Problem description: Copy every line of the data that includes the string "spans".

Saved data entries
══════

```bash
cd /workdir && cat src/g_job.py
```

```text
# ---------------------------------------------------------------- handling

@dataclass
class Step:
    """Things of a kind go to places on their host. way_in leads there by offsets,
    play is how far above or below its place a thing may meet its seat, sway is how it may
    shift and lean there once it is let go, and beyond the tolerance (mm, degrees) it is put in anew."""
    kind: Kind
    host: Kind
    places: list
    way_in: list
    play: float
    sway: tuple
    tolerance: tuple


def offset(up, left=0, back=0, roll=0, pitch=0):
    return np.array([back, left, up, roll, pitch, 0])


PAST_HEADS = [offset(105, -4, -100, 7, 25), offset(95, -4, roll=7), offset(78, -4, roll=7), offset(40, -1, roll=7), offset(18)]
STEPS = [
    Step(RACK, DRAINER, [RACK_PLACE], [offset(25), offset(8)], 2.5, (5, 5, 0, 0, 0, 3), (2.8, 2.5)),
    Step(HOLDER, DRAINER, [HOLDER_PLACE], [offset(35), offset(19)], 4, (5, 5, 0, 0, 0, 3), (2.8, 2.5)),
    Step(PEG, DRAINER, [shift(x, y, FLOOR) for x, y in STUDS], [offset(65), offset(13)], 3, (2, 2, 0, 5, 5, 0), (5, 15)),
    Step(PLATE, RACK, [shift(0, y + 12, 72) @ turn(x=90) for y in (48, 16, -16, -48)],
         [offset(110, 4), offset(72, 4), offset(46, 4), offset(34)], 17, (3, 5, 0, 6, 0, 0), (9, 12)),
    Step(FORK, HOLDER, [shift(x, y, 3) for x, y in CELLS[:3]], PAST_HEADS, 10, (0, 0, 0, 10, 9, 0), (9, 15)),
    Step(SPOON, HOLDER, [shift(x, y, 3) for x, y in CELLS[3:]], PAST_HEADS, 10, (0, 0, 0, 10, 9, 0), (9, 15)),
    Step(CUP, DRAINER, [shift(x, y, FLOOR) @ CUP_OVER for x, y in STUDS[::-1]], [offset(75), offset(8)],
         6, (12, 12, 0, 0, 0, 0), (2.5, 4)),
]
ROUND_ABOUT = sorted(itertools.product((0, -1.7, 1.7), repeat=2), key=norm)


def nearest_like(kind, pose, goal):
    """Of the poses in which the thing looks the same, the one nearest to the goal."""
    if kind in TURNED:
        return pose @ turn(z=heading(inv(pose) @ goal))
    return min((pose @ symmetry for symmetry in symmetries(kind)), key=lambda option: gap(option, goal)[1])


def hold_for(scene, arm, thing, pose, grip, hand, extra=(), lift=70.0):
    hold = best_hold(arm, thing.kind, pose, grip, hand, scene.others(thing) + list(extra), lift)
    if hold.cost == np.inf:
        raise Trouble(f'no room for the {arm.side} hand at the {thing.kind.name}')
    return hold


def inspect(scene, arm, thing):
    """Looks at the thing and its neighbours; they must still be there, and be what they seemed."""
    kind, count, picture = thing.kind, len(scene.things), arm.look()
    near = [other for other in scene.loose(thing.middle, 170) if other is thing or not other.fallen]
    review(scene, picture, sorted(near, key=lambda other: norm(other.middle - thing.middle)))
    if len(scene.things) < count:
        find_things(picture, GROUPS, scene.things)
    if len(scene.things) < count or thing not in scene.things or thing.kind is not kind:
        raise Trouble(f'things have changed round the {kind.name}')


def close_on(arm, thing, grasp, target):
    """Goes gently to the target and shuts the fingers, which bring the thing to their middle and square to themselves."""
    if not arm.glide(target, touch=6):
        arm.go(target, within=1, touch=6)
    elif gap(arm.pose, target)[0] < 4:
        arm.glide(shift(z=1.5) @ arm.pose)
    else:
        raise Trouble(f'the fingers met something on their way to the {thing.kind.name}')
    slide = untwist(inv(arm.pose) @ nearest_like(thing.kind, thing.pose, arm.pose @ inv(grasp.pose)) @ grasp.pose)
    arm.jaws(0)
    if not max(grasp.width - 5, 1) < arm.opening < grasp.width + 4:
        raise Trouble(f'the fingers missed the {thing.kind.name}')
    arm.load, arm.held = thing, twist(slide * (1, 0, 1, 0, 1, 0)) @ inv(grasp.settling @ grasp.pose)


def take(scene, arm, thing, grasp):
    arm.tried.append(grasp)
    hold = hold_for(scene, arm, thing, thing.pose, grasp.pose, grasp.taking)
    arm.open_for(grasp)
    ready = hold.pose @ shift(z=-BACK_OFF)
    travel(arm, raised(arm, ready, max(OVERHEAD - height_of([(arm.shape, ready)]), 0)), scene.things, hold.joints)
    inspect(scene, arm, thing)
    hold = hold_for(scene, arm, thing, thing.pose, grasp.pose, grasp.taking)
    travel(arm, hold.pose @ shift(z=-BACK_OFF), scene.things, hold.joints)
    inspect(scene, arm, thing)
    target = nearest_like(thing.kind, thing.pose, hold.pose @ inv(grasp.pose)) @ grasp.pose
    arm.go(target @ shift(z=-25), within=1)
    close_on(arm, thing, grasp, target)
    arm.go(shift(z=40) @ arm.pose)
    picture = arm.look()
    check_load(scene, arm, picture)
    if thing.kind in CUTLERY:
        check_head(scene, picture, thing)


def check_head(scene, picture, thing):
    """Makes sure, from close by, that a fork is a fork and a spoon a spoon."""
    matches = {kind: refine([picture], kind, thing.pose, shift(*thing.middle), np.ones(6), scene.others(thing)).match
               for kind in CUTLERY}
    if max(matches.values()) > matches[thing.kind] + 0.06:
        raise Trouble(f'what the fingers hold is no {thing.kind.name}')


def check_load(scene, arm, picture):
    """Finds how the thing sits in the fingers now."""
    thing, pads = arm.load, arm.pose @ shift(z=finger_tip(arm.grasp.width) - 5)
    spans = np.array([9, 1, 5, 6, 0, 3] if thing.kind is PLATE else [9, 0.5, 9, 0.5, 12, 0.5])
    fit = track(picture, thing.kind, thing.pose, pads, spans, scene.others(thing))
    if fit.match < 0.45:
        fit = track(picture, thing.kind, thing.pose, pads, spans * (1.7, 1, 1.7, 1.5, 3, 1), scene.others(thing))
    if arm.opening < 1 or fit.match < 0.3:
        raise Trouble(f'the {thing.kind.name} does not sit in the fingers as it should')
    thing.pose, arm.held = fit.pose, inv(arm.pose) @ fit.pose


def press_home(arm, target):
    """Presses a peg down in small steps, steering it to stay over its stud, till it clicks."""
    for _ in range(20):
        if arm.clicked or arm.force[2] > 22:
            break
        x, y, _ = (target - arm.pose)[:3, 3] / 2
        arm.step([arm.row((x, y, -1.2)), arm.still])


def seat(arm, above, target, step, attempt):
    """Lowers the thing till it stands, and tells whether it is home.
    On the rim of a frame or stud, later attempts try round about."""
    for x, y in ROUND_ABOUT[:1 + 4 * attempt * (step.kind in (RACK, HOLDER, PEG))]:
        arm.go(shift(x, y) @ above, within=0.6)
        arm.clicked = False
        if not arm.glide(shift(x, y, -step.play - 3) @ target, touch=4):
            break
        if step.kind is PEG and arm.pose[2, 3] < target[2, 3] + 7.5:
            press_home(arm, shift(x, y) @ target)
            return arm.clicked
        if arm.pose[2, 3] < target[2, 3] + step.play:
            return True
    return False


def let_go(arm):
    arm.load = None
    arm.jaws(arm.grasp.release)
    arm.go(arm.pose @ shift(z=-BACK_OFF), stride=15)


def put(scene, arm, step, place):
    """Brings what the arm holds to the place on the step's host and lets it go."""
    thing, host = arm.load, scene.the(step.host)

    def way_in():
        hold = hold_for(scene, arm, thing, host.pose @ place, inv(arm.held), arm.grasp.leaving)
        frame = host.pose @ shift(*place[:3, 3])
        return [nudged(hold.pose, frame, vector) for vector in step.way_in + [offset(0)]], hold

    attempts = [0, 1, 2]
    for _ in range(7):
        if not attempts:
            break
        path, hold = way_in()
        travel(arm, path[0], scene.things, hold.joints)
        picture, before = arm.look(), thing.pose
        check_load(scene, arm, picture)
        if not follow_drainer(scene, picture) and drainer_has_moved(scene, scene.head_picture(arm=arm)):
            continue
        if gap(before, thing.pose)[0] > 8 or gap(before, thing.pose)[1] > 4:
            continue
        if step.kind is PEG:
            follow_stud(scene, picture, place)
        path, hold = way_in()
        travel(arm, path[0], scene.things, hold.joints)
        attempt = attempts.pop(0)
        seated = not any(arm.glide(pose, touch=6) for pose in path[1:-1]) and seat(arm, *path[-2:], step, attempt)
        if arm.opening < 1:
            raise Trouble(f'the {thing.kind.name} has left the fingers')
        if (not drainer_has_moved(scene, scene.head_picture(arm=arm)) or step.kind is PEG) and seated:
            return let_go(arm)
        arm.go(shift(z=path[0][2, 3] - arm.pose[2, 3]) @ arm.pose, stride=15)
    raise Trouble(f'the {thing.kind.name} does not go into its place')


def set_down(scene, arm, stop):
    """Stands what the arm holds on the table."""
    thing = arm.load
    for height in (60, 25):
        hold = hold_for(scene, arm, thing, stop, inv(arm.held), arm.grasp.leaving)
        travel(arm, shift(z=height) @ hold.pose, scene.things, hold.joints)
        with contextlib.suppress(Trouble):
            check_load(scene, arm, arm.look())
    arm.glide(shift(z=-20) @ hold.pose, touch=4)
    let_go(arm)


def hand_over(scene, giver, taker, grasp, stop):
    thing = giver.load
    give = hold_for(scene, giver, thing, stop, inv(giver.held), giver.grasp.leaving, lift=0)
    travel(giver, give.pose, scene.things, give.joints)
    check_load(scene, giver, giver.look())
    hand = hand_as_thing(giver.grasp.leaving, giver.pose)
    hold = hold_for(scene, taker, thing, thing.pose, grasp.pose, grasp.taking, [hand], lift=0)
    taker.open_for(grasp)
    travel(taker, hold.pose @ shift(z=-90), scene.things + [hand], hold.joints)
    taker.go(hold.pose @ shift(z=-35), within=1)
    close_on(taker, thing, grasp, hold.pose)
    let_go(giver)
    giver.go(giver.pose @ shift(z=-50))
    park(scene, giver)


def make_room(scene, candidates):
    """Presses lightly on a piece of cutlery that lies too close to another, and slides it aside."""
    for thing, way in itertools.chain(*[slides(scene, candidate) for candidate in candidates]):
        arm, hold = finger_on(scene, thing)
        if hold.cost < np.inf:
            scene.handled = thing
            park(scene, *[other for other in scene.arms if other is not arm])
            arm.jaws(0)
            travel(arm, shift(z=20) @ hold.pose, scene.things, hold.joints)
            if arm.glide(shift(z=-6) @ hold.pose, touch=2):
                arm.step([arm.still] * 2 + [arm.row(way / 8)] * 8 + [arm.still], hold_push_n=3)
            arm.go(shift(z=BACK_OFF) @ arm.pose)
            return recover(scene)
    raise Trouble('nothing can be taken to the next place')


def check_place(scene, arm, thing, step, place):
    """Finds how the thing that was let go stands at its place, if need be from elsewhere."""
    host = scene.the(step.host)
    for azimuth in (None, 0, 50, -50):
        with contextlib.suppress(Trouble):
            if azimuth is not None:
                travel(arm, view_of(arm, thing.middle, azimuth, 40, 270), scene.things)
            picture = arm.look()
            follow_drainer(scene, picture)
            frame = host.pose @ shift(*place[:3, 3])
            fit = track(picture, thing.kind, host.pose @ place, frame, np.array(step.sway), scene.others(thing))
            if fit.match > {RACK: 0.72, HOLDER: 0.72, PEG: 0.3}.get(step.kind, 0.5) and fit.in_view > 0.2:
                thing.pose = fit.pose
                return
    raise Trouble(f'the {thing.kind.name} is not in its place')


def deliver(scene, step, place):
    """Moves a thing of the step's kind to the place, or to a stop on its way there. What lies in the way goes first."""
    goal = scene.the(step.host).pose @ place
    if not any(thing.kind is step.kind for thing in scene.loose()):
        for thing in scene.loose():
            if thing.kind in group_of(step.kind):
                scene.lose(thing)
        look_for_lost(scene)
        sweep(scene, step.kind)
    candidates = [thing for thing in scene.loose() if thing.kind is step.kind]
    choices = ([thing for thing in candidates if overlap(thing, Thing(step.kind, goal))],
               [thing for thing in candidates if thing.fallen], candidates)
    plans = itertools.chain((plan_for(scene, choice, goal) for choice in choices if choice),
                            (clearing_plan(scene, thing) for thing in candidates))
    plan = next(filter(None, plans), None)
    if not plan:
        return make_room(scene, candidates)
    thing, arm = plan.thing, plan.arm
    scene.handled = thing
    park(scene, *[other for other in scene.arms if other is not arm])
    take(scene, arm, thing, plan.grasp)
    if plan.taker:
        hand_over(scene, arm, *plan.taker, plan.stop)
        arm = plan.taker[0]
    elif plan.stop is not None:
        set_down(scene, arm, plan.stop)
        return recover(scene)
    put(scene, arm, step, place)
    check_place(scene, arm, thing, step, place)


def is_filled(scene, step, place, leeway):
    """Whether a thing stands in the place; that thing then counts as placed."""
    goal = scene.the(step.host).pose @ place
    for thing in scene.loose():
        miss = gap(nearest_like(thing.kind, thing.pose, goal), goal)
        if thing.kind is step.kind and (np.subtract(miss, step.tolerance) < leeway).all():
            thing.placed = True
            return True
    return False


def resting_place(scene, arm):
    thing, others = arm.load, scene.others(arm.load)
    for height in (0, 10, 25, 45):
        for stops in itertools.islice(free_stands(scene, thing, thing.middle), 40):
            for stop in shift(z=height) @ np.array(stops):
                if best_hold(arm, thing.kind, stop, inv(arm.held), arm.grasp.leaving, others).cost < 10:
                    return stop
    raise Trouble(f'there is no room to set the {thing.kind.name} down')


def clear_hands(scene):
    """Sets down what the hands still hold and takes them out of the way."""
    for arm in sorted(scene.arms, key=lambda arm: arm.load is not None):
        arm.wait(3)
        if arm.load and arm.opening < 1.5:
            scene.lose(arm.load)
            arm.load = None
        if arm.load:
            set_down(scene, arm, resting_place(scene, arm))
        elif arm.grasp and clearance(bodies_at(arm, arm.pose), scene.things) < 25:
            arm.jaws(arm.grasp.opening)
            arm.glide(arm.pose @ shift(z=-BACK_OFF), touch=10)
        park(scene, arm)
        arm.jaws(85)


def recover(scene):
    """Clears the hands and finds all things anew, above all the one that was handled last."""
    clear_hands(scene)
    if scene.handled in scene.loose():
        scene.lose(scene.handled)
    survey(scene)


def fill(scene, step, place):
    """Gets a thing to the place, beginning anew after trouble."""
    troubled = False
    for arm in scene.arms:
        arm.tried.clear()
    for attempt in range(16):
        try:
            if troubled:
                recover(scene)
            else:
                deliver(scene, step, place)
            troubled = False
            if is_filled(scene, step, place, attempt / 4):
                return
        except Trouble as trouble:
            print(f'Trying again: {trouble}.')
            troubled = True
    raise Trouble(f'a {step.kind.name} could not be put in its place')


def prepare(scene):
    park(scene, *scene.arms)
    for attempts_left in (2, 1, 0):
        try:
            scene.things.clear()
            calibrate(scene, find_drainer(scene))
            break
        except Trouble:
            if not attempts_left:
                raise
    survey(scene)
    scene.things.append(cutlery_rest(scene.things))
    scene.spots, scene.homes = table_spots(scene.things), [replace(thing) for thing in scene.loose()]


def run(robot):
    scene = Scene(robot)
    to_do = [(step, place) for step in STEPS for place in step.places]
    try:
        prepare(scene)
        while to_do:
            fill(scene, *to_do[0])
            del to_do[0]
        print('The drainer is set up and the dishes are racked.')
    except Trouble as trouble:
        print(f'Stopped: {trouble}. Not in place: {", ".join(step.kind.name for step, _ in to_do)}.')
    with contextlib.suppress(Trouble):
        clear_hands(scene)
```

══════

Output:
    spans = np.array([9, 1, 5, 6, 0, 3] if thing.kind is PLATE else [9, 0.5, 9, 0.5, 12, 0.5])
    fit = track(picture, thing.kind, thing.pose, pads, spans, scene.others(thing))
        fit = track(picture, thing.kind, thing.pose, pads, spans * (1.7, 1, 1.7, 1.5, 3, 1), scene.others(thing))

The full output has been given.